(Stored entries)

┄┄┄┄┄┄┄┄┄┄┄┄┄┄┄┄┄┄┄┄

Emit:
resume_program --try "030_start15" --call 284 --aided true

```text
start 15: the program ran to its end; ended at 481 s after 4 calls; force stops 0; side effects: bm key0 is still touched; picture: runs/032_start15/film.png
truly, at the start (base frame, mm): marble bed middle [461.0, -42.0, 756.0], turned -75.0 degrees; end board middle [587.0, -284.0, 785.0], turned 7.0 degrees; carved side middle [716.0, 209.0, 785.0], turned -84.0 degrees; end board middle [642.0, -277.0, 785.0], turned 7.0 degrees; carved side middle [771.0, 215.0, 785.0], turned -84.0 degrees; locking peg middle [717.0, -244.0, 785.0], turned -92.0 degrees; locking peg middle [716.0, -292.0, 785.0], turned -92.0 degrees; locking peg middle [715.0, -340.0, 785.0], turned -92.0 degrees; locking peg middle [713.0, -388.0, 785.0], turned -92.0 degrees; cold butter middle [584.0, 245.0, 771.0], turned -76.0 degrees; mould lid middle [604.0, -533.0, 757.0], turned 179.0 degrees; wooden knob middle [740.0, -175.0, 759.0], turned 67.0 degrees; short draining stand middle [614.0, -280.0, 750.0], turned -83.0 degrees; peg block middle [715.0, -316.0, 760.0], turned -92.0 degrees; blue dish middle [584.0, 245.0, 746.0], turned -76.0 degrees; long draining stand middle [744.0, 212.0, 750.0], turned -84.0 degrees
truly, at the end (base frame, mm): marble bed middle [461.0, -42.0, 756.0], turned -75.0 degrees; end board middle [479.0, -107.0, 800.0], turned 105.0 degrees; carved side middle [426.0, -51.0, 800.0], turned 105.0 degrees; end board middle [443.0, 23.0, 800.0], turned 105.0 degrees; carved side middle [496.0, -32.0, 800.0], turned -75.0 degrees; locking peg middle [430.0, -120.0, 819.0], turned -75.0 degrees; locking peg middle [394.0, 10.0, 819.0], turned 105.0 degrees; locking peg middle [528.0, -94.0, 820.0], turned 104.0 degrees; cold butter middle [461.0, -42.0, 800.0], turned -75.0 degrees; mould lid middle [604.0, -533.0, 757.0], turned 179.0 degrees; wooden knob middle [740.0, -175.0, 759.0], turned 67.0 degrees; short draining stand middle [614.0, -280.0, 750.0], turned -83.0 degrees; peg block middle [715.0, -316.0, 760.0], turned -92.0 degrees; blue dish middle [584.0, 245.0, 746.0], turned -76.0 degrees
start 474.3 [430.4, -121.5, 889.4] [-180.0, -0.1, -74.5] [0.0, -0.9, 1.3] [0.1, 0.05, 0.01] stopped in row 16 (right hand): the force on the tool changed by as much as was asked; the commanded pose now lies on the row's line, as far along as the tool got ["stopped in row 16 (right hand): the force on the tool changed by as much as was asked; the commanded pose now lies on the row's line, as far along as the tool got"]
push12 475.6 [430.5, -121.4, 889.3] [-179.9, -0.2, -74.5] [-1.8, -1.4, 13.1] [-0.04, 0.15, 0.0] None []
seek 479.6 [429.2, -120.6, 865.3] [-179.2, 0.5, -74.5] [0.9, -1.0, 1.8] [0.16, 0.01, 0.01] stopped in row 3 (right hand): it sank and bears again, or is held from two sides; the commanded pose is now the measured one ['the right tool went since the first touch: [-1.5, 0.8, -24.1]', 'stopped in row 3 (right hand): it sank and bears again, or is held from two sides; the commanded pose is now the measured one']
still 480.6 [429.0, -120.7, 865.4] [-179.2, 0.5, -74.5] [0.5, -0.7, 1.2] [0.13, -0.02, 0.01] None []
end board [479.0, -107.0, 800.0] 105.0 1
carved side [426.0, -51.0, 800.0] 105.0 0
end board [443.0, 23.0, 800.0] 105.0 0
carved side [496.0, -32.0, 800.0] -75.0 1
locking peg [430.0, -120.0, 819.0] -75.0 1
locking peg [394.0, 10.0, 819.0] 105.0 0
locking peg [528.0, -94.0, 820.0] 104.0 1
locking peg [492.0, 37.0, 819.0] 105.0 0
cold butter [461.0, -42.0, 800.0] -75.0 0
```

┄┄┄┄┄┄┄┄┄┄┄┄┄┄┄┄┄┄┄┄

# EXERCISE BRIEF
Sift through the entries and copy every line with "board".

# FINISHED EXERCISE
truly, at the start (base frame, mm): marble bed middle [461.0, -42.0, 756.0], turned -75.0 degrees; end board middle [587.0, -284.0, 785.0], turned 7.0 degrees; carved side middle [716.0, 209.0, 785.0], turned -84.0 degrees; end board middle [642.0, -277.0, 785.0], turned 7.0 degrees; carved side middle [771.0, 215.0, 785.0], turned -84.0 degrees; locking peg middle [717.0, -244.0, 785.0], turned -92.0 degrees; locking peg middle [716.0, -292.0, 785.0], turned -92.0 degrees; locking peg middle [715.0, -340.0, 785.0], turned -92.0 degrees; locking peg middle [713.0, -388.0, 785.0], turned -92.0 degrees; cold butter middle [584.0, 245.0, 771.0], turned -76.0 degrees; mould lid middle [604.0, -533.0, 757.0], turned 179.0 degrees; wooden knob middle [740.0, -175.0, 759.0], turned 67.0 degrees; short draining stand middle [614.0, -280.0, 750.0], turned -83.0 degrees; peg block middle [715.0, -316.0, 760.0], turned -92.0 degrees; blue dish middle [584.0, 245.0, 746.0], turned -76.0 degrees; long draining stand middle [744.0, 212.0, 750.0], turned -84.0 degrees
truly, at the end (base frame, mm): marble bed middle [461.0, -42.0, 756.0], turned -75.0 degrees; end board middle [479.0, -107.0, 800.0], turned 105.0 degrees; carved side middle [426.0, -51.0, 800.0], turned 105.0 degrees; end board middle [443.0, 23.0, 800.0], turned 105.0 degrees; carved side middle [496.0, -32.0, 800.0], turned -75.0 degrees; locking peg middle [430.0, -120.0, 819.0], turned -75.0 degrees; locking peg middle [394.0, 10.0, 819.0], turned 105.0 degrees; locking peg middle [528.0, -94.0, 820.0], turned 104.0 degrees; cold butter middle [461.0, -42.0, 800.0], turned -75.0 degrees; mould lid middle [604.0, -533.0, 757.0], turned 179.0 degrees; wooden knob middle [740.0, -175.0, 759.0], turned 67.0 degrees; short draining stand middle [614.0, -280.0, 750.0], turned -83.0 degrees; peg block middle [715.0, -316.0, 760.0], turned -92.0 degrees; blue dish middle [584.0, 245.0, 746.0], turned -76.0 degrees
end board [479.0, -107.0, 800.0] 105.0 1
end board [443.0, 23.0, 800.0] 105.0 0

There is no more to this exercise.